Los Angeles City Controller Laura Chick has launched a 24-hour, confidential fraud hotline.

Hoping to encourage more whistle-blowing by city employees and residents, Chick promised that her Waste and Fraud Unit would investigate all "legitimate and valid" complaints of unethical or illegal activity reported over the hotline's toll-free telephone number:

(866) 428-1514

"Confidentiality absolutely is protected," she said. "Too often, people don't know where to go when they have a problem. Now, people who have information or concerns to bring forward will have a place to go."

Calls will be routed to the Network, a private call center the city is contracting with for the hotline, at a cost of $45,000 a year. The firm's employees are trained to evaluate whistle-blower tips, Chick said.

They will rank them in order of importance and send reports to the city's three full-time fraud investigators.

Since the Waste and Fraud Unit was established in Chick's office in September 2005, it has received more than 200 complaints, some of which uncovered serious problems.

Chick cited two recent telephone tips.

One led to theft charges against a city employee, who later pleaded guilty; another alleged that a parking lot owner was illegally evading city taxes.

Whistle-blowers also have sparked investigations that have exposed hazing and harassment at the Los Angeles Fire Department and contract improprieties at the city's port and airports, Chick said.

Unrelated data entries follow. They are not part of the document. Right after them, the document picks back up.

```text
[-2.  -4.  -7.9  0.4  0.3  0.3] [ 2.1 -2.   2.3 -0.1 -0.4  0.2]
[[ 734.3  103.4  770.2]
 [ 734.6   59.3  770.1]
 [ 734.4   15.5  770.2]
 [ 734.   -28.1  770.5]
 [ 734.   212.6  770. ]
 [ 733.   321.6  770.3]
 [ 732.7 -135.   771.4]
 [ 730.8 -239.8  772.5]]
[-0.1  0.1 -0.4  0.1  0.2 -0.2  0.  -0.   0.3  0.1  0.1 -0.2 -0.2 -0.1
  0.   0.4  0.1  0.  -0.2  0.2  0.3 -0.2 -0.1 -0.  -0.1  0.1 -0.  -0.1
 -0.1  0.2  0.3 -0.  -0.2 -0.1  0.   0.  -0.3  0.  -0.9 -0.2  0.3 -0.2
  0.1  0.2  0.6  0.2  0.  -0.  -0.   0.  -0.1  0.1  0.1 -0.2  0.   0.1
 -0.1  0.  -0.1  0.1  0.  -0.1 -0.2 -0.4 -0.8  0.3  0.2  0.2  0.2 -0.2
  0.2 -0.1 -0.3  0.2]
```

One of the city's most publicized cases, in which the public relations firm Fleishman-Hillard had overbilled the Department of Water and Power by $4.2 million, would not have come to light without whistle-blowers' help, Chick said. The firm's executive and his aide were found guilty in the resulting criminal case and are awaiting sentencing.

"If you look at any large organization, and human nature, there are going to be problems," Chick said.